46 第四十六章
“……我也想不到居然只判了那么几年,不是說重大经济案件至少要十年么……你不用谢我,我可什么也沒有帮你……不過你最好永远别回来,不然下次我真帮不了你了……”
当年的同事是李唐去墨西哥带回国的,林焱和她再次见面的时候已经有点认不出来了,在七年多的時間裡,同事已经是两個孩子的母亲,模样有点发福,穿着华贵。
李唐說她嫁了一個墨西哥华侨,老公开了一家玩具公司,他将她带回来的时候,他们一家人正准备计划一场周末旅行。
林焱之前呆的监室裡曾有個女人因为被判刑变得神神叨叨,她老念叨的一句话是:“這個世间上的幸福和悲伤是要守恒的,有人幸福了,有人就会被踢到悲剧的另一端。”
這個世界上的确有人乐,有人悲,因为人性本自私,所以很多时候幸福和快乐也是要用来争的,一不小心,别人的幸福要用你的悲哀来成全。
原本生活幸福又富足的同事在法庭痛哭流涕,希望能法律对她能網开一面,她哭诉当年是收张暮暮的指使,她是无辜的受害者。
“当年我父亲病重,行长說给我一笔钱让我帮帮他,我真的沒有办法,后来行长出事后,我原本要自首的,但是张暮暮說能送我出国,让我打一笔钱到林焱的賬號上……我不想坐牢啊,我很害怕,我父亲還需要我照顾,我不想出事啊……”
林焱一直以来都生活底层的世界,加上她性格死板谨慎,从小到大她从来不敢惹事,连同她的人生观都属于谨慎甚微类型的,学习要努力会能进步、考试要靠高分才被人看见、努力才能出头等等。

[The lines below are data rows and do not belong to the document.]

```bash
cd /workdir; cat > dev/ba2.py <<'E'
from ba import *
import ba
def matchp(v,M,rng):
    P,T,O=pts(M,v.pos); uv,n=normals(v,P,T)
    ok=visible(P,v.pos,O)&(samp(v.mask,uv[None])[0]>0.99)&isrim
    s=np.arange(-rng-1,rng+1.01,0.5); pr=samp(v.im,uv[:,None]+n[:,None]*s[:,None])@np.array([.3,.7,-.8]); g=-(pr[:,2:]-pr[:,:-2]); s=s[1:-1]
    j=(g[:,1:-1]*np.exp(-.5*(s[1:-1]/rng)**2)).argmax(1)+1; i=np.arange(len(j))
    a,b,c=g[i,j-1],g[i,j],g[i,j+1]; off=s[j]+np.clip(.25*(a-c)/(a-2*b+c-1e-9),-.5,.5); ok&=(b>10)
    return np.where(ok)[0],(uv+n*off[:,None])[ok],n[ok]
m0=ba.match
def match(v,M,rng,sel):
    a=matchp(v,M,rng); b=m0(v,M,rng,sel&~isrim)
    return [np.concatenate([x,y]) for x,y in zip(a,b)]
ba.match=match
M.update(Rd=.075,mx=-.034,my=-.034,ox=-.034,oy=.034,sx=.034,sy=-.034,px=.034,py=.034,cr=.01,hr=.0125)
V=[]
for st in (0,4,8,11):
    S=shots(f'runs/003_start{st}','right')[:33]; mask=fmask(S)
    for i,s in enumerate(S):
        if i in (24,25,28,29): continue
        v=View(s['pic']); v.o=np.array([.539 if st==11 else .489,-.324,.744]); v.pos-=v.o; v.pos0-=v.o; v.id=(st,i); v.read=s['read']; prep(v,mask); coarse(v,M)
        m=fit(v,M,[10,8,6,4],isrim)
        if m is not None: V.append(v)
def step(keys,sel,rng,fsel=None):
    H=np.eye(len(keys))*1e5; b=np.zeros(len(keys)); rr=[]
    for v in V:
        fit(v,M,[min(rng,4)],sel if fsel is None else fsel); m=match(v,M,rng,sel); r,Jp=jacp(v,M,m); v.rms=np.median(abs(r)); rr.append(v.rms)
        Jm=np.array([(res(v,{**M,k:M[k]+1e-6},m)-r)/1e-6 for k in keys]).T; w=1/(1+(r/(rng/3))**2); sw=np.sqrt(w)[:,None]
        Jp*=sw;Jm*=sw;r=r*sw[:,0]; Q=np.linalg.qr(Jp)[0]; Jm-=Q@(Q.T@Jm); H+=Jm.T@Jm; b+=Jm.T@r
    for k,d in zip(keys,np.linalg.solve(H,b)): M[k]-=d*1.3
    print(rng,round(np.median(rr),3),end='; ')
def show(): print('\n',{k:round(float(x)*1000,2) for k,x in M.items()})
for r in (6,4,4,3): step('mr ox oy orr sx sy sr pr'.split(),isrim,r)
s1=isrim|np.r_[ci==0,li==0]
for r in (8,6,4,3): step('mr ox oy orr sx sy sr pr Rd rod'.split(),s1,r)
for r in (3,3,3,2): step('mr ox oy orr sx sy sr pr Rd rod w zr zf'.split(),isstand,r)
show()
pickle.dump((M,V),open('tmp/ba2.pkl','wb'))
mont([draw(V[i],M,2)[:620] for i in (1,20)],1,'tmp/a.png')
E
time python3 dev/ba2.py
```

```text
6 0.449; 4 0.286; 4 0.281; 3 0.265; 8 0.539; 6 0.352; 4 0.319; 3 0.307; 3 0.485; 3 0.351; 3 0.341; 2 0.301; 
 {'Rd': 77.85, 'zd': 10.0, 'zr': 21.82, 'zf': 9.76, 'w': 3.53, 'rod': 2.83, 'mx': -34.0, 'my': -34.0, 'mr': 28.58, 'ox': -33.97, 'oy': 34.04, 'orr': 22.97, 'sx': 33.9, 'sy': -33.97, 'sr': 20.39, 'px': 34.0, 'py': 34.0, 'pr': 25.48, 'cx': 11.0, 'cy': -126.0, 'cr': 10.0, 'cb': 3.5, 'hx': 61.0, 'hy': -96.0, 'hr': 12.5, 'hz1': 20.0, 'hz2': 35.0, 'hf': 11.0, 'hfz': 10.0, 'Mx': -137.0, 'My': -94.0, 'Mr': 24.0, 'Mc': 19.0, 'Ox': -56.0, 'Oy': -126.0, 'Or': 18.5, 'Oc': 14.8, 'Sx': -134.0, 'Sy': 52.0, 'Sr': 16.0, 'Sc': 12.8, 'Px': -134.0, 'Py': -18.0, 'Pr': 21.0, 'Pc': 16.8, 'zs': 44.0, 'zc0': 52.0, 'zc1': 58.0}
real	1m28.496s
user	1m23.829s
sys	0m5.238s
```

她一直都這样谨慎地想,如果人生是一场游戏,她绝对不能因为犯规而提前gameover,但是林焱不知道,当年义无反顾爱上颜寻洲的时候,她已经犯了自己的游戏规则。
其实当一個女人有了强大的家庭和物质做后盾,她的人生就会变得底气十足,而像林焱這样的沒有底气的人生,才需要每一步都走得如此谨慎小心,结果她最后還是输在了一個情字上,所以有时候人生根本不需要算计着走,還不如随心所欲一点。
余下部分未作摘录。